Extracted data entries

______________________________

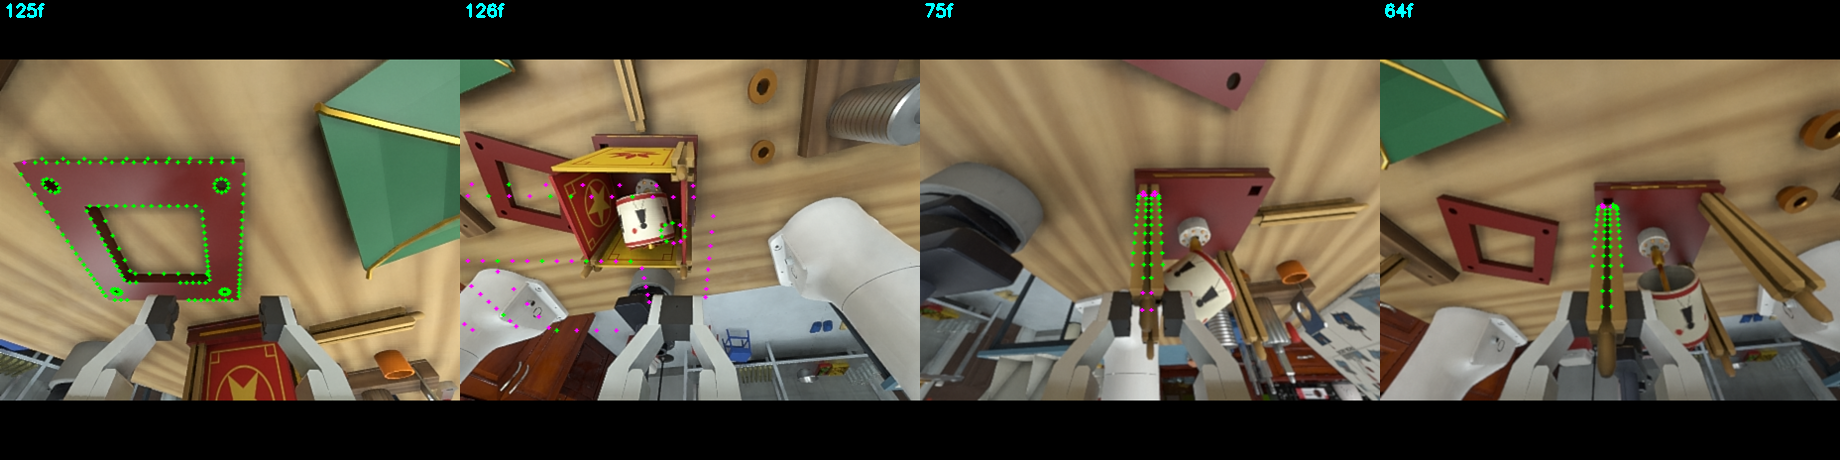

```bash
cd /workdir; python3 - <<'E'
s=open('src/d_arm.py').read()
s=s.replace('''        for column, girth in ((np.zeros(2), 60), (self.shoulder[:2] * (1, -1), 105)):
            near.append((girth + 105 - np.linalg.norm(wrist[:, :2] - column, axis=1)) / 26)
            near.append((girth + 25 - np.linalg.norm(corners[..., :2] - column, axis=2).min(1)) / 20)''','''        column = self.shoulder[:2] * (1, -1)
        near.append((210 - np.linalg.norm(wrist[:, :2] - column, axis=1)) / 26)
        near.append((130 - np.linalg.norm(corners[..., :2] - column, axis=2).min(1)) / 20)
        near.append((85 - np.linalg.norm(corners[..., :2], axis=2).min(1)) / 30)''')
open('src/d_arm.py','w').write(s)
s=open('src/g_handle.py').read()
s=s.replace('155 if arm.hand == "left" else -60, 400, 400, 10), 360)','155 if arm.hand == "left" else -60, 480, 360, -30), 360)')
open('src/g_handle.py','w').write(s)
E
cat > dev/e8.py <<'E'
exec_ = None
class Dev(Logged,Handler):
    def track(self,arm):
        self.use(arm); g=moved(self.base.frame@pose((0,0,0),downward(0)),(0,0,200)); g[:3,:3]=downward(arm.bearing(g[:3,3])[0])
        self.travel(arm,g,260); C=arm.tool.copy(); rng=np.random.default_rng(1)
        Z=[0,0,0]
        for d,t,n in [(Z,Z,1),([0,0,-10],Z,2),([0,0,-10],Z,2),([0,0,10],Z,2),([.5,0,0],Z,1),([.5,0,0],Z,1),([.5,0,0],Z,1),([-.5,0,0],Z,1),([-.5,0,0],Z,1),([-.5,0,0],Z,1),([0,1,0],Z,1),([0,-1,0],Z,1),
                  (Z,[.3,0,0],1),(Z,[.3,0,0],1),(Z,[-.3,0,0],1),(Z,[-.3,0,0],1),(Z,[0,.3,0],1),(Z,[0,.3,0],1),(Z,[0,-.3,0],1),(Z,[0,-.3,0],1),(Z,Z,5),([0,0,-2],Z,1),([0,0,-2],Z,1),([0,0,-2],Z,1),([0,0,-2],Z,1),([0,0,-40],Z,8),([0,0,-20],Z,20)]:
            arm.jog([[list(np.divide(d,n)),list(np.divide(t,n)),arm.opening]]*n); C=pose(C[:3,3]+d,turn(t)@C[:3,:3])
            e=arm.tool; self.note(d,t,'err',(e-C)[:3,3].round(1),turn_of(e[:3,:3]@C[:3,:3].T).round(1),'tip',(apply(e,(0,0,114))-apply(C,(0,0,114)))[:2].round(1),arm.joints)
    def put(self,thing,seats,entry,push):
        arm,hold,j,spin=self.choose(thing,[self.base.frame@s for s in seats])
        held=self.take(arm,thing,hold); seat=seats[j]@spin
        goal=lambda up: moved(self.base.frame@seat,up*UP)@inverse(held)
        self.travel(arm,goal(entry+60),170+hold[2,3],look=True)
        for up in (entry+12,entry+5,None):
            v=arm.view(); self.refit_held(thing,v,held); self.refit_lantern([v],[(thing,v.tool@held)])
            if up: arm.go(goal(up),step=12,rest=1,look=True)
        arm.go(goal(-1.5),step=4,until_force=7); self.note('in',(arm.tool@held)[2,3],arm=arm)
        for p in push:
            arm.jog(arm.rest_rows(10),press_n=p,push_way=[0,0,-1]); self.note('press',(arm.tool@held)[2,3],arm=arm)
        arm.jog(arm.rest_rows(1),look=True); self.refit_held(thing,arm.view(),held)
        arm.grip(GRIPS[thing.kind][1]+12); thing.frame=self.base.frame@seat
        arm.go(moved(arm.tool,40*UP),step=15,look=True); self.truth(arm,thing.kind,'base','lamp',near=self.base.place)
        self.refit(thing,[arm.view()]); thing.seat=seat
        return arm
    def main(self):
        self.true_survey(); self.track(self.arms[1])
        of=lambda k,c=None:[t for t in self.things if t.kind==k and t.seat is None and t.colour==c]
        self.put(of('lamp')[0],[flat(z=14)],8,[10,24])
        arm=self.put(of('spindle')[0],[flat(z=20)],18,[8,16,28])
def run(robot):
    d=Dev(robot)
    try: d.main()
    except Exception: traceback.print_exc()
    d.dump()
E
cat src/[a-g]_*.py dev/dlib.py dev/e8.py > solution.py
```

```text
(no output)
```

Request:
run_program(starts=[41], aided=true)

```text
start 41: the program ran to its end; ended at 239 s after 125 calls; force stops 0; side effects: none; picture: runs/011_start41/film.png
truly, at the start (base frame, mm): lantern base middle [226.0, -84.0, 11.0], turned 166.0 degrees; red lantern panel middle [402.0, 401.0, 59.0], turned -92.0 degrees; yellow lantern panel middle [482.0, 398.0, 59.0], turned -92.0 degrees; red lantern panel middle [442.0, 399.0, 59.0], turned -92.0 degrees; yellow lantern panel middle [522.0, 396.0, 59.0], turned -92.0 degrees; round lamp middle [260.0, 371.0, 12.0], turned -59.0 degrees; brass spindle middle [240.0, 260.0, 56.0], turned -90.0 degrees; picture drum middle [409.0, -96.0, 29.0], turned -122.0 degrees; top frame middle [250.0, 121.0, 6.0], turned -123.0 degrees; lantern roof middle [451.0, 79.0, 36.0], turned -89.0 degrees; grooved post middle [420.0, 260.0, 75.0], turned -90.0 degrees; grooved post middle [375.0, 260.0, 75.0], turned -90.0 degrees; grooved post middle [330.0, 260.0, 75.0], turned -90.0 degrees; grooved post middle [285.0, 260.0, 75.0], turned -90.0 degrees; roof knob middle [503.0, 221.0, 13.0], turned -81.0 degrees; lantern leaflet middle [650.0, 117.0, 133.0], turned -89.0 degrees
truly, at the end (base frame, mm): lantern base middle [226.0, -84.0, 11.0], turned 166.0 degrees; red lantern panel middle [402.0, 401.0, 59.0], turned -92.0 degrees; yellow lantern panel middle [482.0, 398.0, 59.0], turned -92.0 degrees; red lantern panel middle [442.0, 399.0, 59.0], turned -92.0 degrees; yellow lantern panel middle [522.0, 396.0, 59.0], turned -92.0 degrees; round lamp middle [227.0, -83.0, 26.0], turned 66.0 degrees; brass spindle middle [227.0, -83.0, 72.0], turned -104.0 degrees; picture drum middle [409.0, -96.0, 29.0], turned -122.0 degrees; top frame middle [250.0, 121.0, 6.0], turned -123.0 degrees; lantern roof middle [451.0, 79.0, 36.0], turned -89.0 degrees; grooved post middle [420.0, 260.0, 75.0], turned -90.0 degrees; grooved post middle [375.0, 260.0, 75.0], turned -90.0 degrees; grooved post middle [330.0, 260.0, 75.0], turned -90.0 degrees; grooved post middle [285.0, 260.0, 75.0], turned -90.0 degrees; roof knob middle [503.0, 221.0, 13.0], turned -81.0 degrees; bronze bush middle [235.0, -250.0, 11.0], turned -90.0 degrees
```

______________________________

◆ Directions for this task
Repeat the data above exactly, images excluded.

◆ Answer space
```bash
cd /workdir; python3 - <<'E'
s=open('src/d_arm.py').read()
s=s.replace('''        for column, girth in ((np.zeros(2), 60), (self.shoulder[:2] * (1, -1), 105)):
            near.append((girth + 105 - np.linalg.norm(wrist[:, :2] - column, axis=1)) / 26)
            near.append((girth + 25 - np.linalg.norm(corners[..., :2] - column, axis=2).min(1)) / 20)''','''        column = self.shoulder[:2] * (1, -1)
        near.append((210 - np.linalg.norm(wrist[:, :2] - column, axis=1)) / 26)
        near.append((130 - np.linalg.norm(corners[..., :2] - column, axis=2).min(1)) / 20)
        near.append((85 - np.linalg.norm(corners[..., :2], axis=2).min(1)) / 30)''')
open('src/d_arm.py','w').write(s)
s=open('src/g_handle.py').read()
s=s.replace('155 if arm.hand == "left" else -60, 400, 400, 10), 360)','155 if arm.hand == "left" else -60, 480, 360, -30), 360)')
open('src/g_handle.py','w').write(s)
E
cat > dev/e8.py <<'E'
exec_ = None
class Dev(Logged,Handler):
    def track(self,arm):
        self.use(arm); g=moved(self.base.frame@pose((0,0,0),downward(0)),(0,0,200)); g[:3,:3]=downward(arm.bearing(g[:3,3])[0])
        self.travel(arm,g,260); C=arm.tool.copy(); rng=np.random.default_rng(1)
        Z=[0,0,0]
        for d,t,n in [(Z,Z,1),([0,0,-10],Z,2),([0,0,-10],Z,2),([0,0,10],Z,2),([.5,0,0],Z,1),([.5,0,0],Z,1),([.5,0,0],Z,1),([-.5,0,0],Z,1),([-.5,0,0],Z,1),([-.5,0,0],Z,1),([0,1,0],Z,1),([0,-1,0],Z,1),
                  (Z,[.3,0,0],1),(Z,[.3,0,0],1),(Z,[-.3,0,0],1),(Z,[-.3,0,0],1),(Z,[0,.3,0],1),(Z,[0,.3,0],1),(Z,[0,-.3,0],1),(Z,[0,-.3,0],1),(Z,Z,5),([0,0,-2],Z,1),([0,0,-2],Z,1),([0,0,-2],Z,1),([0,0,-2],Z,1),([0,0,-40],Z,8),([0,0,-20],Z,20)]:
            arm.jog([[list(np.divide(d,n)),list(np.divide(t,n)),arm.opening]]*n); C=pose(C[:3,3]+d,turn(t)@C[:3,:3])
            e=arm.tool; self.note(d,t,'err',(e-C)[:3,3].round(1),turn_of(e[:3,:3]@C[:3,:3].T).round(1),'tip',(apply(e,(0,0,114))-apply(C,(0,0,114)))[:2].round(1),arm.joints)
    def put(self,thing,seats,entry,push):
        arm,hold,j,spin=self.choose(thing,[self.base.frame@s for s in seats])
        held=self.take(arm,thing,hold); seat=seats[j]@spin
        goal=lambda up: moved(self.base.frame@seat,up*UP)@inverse(held)
        self.travel(arm,goal(entry+60),170+hold[2,3],look=True)
        for up in (entry+12,entry+5,None):
            v=arm.view(); self.refit_held(thing,v,held); self.refit_lantern([v],[(thing,v.tool@held)])
            if up: arm.go(goal(up),step=12,rest=1,look=True)
        arm.go(goal(-1.5),step=4,until_force=7); self.note('in',(arm.tool@held)[2,3],arm=arm)
        for p in push:
            arm.jog(arm.rest_rows(10),press_n=p,push_way=[0,0,-1]); self.note('press',(arm.tool@held)[2,3],arm=arm)
        arm.jog(arm.rest_rows(1),look=True); self.refit_held(thing,arm.view(),held)
        arm.grip(GRIPS[thing.kind][1]+12); thing.frame=self.base.frame@seat
        arm.go(moved(arm.tool,40*UP),step=15,look=True); self.truth(arm,thing.kind,'base','lamp',near=self.base.place)
        self.refit(thing,[arm.view()]); thing.seat=seat
        return arm
    def main(self):
        self.true_survey(); self.track(self.arms[1])
        of=lambda k,c=None:[t for t in self.things if t.kind==k and t.seat is None and t.colour==c]
        self.put(of('lamp')[0],[flat(z=14)],8,[10,24])
        arm=self.put(of('spindle')[0],[flat(z=20)],18,[8,16,28])
def run(robot):
    d=Dev(robot)
    try: d.main()
    except Exception: traceback.print_exc()
    d.dump()
E
cat src/[a-g]_*.py dev/dlib.py dev/e8.py > solution.py
```

```text
(no output)
```

Request:
run_program(starts=[41], aided=true)

```text
start 41: the program ran to its end; ended at 239 s after 125 calls; force stops 0; side effects: none; picture: runs/011_start41/film.png
truly, at the start (base frame, mm): lantern base middle [226.0, -84.0, 11.0], turned 166.0 degrees; red lantern panel middle [402.0, 401.0, 59.0], turned -92.0 degrees; yellow lantern panel middle [482.0, 398.0, 59.0], turned -92.0 degrees; red lantern panel middle [442.0, 399.0, 59.0], turned -92.0 degrees; yellow lantern panel middle [522.0, 396.0, 59.0], turned -92.0 degrees; round lamp middle [260.0, 371.0, 12.0], turned -59.0 degrees; brass spindle middle [240.0, 260.0, 56.0], turned -90.0 degrees; picture drum middle [409.0, -96.0, 29.0], turned -122.0 degrees; top frame middle [250.0, 121.0, 6.0], turned -123.0 degrees; lantern roof middle [451.0, 79.0, 36.0], turned -89.0 degrees; grooved post middle [420.0, 260.0, 75.0], turned -90.0 degrees; grooved post middle [375.0, 260.0, 75.0], turned -90.0 degrees; grooved post middle [330.0, 260.0, 75.0], turned -90.0 degrees; grooved post middle [285.0, 260.0, 75.0], turned -90.0 degrees; roof knob middle [503.0, 221.0, 13.0], turned -81.0 degrees; lantern leaflet middle [650.0, 117.0, 133.0], turned -89.0 degrees
truly, at the end (base frame, mm): lantern base middle [226.0, -84.0, 11.0], turned 166.0 degrees; red lantern panel middle [402.0, 401.0, 59.0], turned -92.0 degrees; yellow lantern panel middle [482.0, 398.0, 59.0], turned -92.0 degrees; red lantern panel middle [442.0, 399.0, 59.0], turned -92.0 degrees; yellow lantern panel middle [522.0, 396.0, 59.0], turned -92.0 degrees; round lamp middle [227.0, -83.0, 26.0], turned 66.0 degrees; brass spindle middle [227.0, -83.0, 72.0], turned -104.0 degrees; picture drum middle [409.0, -96.0, 29.0], turned -122.0 degrees; top frame middle [250.0, 121.0, 6.0], turned -123.0 degrees; lantern roof middle [451.0, 79.0, 36.0], turned -89.0 degrees; grooved post middle [420.0, 260.0, 75.0], turned -90.0 degrees; grooved post middle [375.0, 260.0, 75.0], turned -90.0 degrees; grooved post middle [330.0, 260.0, 75.0], turned -90.0 degrees; grooved post middle [285.0, 260.0, 75.0], turned -90.0 degrees; roof knob middle [503.0, 221.0, 13.0], turned -81.0 degrees; bronze bush middle [235.0, -250.0, 11.0], turned -90.0 degrees
```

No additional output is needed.